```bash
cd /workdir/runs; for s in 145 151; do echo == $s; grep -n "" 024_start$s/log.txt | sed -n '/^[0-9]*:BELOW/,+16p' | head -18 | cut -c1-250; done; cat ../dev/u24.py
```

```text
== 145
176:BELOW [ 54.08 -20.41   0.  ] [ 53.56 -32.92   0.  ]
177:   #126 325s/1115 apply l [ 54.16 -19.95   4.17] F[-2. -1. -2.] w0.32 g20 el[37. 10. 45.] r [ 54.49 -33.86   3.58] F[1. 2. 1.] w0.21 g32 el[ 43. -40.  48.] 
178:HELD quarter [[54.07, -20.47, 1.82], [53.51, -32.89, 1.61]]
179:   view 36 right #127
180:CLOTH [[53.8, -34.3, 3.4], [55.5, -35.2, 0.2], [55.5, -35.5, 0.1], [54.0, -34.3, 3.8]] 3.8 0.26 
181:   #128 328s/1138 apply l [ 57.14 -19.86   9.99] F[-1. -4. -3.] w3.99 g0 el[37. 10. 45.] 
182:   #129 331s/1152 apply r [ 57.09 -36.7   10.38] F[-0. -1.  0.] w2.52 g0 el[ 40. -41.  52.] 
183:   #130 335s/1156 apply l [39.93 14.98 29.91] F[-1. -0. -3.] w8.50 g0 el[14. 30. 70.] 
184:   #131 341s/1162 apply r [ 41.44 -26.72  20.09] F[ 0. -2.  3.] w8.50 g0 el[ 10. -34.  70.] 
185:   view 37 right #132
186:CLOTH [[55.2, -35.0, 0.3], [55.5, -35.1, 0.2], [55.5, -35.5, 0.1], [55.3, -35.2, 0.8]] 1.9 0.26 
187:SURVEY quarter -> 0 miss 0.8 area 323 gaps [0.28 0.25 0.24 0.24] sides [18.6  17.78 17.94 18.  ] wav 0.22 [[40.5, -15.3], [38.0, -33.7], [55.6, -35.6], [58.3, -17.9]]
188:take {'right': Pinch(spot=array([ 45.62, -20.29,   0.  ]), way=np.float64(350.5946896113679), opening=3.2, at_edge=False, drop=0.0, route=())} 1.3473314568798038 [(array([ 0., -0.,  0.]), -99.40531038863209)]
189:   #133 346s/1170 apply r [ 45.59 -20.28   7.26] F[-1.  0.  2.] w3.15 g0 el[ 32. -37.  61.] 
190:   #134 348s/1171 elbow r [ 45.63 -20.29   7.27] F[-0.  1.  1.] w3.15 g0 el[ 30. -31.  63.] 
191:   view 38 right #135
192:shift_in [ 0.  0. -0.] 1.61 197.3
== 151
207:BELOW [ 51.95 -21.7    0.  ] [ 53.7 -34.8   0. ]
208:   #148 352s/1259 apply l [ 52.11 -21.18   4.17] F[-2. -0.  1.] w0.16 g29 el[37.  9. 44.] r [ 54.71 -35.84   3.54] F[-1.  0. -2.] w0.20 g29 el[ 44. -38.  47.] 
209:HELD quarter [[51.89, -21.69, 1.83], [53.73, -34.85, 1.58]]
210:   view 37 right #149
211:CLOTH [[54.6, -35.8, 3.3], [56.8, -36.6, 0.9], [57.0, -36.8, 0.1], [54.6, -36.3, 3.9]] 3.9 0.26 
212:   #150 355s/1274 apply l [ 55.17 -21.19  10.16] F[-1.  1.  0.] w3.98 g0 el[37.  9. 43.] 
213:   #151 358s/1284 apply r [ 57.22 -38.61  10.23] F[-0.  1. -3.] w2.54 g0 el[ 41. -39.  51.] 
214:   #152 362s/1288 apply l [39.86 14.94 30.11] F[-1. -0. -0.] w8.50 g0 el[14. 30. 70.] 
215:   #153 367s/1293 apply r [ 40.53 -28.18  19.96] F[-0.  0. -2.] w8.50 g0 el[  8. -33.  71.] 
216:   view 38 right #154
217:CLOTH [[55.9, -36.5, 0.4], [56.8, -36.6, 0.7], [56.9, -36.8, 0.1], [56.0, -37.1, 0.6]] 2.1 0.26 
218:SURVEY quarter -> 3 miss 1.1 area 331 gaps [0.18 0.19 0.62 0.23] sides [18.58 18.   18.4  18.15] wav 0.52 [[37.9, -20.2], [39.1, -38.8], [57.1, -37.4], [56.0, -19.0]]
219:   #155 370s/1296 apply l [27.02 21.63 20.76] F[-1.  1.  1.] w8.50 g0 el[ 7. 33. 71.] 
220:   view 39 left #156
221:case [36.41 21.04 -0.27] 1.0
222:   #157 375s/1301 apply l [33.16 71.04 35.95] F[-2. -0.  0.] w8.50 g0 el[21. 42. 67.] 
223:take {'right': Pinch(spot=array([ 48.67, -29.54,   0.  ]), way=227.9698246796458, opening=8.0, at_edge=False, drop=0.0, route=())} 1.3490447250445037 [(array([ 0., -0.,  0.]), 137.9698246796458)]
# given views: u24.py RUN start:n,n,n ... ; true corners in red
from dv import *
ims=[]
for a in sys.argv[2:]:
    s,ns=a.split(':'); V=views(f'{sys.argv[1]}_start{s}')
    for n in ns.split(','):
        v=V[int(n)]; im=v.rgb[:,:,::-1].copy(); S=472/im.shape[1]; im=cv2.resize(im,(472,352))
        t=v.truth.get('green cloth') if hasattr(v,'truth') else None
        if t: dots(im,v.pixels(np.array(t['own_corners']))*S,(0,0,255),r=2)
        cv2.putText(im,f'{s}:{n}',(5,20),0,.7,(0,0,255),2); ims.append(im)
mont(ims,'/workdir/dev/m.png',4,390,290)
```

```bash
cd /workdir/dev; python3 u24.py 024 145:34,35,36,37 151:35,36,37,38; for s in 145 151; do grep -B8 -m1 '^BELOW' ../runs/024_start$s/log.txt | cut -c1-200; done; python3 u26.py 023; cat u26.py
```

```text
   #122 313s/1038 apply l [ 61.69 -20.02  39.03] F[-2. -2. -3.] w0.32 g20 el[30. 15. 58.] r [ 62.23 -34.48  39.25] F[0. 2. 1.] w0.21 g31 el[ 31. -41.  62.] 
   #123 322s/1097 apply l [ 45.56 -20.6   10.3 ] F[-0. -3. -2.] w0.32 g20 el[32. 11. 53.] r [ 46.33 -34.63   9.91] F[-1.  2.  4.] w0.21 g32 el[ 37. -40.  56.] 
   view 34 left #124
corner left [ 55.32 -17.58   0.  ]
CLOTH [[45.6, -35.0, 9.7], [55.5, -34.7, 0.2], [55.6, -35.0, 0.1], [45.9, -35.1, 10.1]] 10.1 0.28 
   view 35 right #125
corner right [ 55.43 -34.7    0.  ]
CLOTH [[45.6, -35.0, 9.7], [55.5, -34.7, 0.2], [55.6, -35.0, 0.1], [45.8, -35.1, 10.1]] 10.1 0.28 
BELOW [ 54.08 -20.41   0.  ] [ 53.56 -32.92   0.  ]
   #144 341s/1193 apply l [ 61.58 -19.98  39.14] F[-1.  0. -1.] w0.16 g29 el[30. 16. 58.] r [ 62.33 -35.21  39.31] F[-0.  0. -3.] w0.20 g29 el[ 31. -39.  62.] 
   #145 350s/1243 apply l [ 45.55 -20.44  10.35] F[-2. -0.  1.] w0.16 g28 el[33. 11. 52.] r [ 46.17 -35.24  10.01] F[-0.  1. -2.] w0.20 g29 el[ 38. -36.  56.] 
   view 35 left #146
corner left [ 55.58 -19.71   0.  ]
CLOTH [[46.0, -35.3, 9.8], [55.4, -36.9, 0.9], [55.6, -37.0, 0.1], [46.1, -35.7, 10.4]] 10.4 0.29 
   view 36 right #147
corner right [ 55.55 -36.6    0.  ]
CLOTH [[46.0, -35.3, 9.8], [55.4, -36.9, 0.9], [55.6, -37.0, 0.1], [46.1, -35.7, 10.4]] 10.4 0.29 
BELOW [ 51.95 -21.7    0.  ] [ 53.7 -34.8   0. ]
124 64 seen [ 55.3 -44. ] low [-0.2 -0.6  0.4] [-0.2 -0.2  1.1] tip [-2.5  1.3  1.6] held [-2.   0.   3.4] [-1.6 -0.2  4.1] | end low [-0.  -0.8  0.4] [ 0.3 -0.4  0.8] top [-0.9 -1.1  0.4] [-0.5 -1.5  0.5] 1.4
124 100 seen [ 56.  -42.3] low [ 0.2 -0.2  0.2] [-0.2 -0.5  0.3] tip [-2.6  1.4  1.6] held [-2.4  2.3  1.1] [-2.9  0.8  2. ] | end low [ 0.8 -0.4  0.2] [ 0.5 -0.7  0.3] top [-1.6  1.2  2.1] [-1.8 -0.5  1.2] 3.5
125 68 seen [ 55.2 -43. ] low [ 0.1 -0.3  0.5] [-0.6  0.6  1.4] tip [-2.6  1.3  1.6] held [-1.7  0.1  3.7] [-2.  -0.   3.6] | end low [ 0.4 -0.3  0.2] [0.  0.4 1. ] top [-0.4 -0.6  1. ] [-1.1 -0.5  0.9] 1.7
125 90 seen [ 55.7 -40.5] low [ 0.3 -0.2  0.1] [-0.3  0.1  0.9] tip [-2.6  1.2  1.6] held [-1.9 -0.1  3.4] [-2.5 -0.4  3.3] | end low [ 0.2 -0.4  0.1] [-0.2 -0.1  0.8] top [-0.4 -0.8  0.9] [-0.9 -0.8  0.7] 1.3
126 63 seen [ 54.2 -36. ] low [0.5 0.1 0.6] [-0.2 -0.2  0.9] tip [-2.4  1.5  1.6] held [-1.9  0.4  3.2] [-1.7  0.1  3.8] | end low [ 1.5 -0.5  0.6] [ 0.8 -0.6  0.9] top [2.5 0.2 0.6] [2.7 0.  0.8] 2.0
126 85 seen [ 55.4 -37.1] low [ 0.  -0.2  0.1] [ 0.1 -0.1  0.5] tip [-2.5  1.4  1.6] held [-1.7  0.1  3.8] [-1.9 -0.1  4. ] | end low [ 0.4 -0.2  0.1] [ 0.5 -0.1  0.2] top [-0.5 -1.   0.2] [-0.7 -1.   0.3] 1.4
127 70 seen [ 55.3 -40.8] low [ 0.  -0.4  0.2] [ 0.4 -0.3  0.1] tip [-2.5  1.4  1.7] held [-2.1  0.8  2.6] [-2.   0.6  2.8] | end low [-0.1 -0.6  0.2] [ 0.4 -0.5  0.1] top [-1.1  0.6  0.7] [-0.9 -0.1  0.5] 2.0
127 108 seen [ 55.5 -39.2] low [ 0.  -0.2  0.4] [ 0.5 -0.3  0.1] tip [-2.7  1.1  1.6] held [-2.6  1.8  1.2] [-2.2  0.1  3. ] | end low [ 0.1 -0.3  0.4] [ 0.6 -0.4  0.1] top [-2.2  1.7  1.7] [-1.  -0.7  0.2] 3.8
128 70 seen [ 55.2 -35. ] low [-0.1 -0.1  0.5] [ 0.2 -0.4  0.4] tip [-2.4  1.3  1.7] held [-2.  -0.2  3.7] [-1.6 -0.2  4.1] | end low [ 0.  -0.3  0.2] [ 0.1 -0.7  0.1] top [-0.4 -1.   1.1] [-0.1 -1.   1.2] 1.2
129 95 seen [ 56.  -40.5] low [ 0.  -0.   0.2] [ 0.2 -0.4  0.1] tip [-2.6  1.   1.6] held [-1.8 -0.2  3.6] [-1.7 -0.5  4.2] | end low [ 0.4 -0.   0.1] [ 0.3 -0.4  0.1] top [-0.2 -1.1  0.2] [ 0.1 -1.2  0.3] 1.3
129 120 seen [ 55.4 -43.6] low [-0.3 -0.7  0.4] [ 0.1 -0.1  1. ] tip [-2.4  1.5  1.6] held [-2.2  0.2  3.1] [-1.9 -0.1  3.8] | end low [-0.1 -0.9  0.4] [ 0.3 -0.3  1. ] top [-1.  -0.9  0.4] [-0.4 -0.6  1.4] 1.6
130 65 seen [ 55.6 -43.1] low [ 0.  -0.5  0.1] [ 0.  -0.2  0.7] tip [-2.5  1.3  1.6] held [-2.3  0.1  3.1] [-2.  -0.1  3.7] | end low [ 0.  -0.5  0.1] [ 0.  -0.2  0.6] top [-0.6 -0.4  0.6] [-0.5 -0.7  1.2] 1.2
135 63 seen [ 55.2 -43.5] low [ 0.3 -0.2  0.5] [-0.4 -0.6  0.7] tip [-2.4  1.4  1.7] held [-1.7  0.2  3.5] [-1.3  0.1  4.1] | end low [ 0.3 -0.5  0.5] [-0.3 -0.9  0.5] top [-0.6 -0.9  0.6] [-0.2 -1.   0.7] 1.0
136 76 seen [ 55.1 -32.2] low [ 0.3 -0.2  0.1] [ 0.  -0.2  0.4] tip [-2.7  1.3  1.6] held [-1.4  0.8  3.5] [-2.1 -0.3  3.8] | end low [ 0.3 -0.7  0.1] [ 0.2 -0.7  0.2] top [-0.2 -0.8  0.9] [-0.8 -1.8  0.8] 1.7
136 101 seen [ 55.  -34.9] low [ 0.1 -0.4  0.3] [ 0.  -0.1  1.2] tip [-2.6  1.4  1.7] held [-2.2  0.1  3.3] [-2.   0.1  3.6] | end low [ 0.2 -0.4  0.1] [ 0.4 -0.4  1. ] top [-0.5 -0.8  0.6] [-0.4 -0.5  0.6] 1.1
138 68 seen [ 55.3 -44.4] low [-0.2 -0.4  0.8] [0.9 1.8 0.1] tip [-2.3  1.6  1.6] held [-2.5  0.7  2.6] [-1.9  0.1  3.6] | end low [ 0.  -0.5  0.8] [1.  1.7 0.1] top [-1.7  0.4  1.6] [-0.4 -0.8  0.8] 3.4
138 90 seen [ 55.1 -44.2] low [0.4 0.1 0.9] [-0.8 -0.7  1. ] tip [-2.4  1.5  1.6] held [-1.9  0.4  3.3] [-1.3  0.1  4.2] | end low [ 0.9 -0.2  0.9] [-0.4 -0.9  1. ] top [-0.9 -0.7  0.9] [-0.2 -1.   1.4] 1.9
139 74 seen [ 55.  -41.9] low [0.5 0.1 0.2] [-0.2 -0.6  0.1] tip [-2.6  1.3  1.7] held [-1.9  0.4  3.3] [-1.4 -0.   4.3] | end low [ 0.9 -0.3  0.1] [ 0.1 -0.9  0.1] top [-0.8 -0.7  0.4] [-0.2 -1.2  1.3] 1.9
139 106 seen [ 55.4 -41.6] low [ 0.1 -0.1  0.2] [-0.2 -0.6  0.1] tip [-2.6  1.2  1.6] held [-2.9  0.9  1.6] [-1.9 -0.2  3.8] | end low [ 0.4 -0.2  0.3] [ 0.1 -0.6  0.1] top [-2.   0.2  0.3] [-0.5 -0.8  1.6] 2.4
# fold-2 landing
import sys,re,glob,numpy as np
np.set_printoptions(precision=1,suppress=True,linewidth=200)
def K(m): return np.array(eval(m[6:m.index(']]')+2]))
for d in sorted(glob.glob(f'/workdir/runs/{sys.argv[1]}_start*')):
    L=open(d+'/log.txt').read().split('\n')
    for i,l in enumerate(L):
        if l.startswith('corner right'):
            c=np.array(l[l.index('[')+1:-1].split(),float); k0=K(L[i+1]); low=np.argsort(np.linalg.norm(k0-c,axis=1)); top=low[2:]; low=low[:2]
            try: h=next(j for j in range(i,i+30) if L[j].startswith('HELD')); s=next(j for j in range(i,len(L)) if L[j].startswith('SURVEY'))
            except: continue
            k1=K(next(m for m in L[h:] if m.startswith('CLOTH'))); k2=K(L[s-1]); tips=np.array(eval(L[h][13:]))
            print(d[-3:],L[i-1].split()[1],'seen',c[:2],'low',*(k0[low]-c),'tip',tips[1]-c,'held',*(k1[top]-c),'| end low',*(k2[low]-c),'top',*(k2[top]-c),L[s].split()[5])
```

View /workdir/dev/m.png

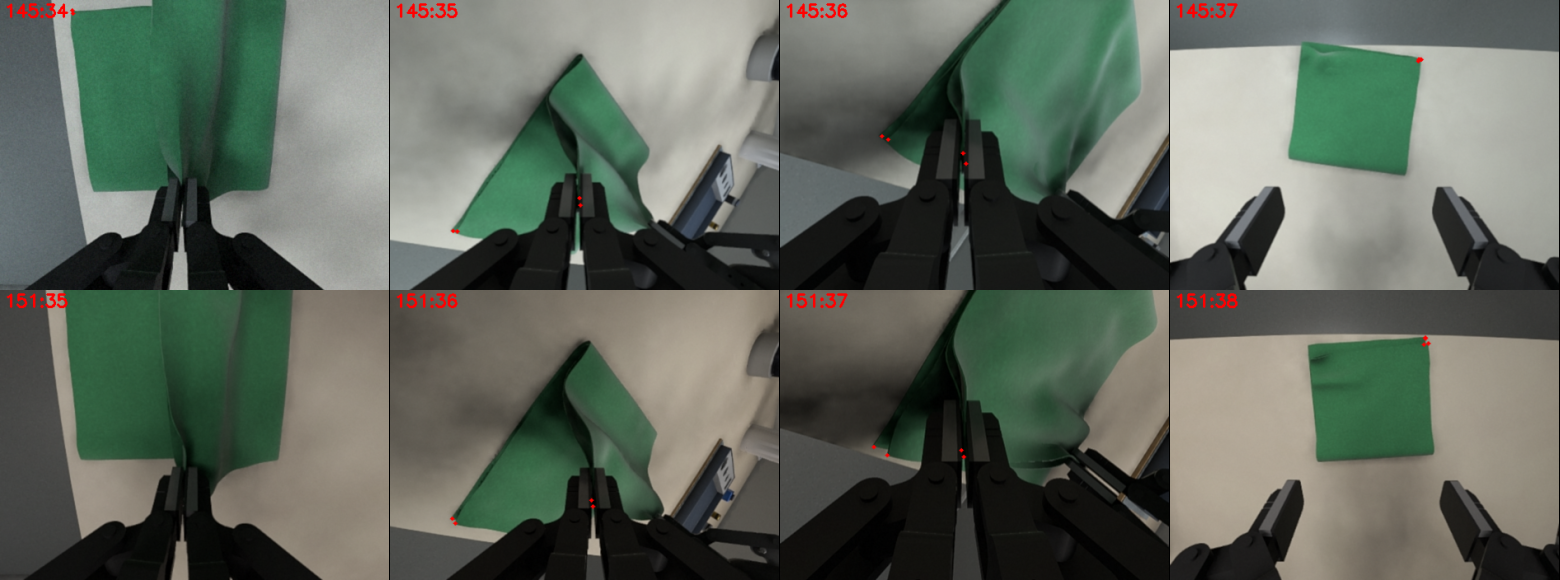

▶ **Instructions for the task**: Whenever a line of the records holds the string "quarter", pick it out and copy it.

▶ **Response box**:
178:HELD quarter [[54.07, -20.47, 1.82], [53.51, -32.89, 1.61]]
187:SURVEY quarter -> 0 miss 0.8 area 323 gaps [0.28 0.25 0.24 0.24] sides [18.6  17.78 17.94 18.  ] wav 0.22 [[40.5, -15.3], [38.0, -33.7], [55.6, -35.6], [58.3, -17.9]]
209:HELD quarter [[51.89, -21.69, 1.83], [53.73, -34.85, 1.58]]
218:SURVEY quarter -> 3 miss 1.1 area 331 gaps [0.18 0.19 0.62 0.23] sides [18.58 18.   18.4  18.15] wav 0.52 [[37.9, -20.2], [39.1, -38.8], [57.1, -37.4], [56.0, -19.0]]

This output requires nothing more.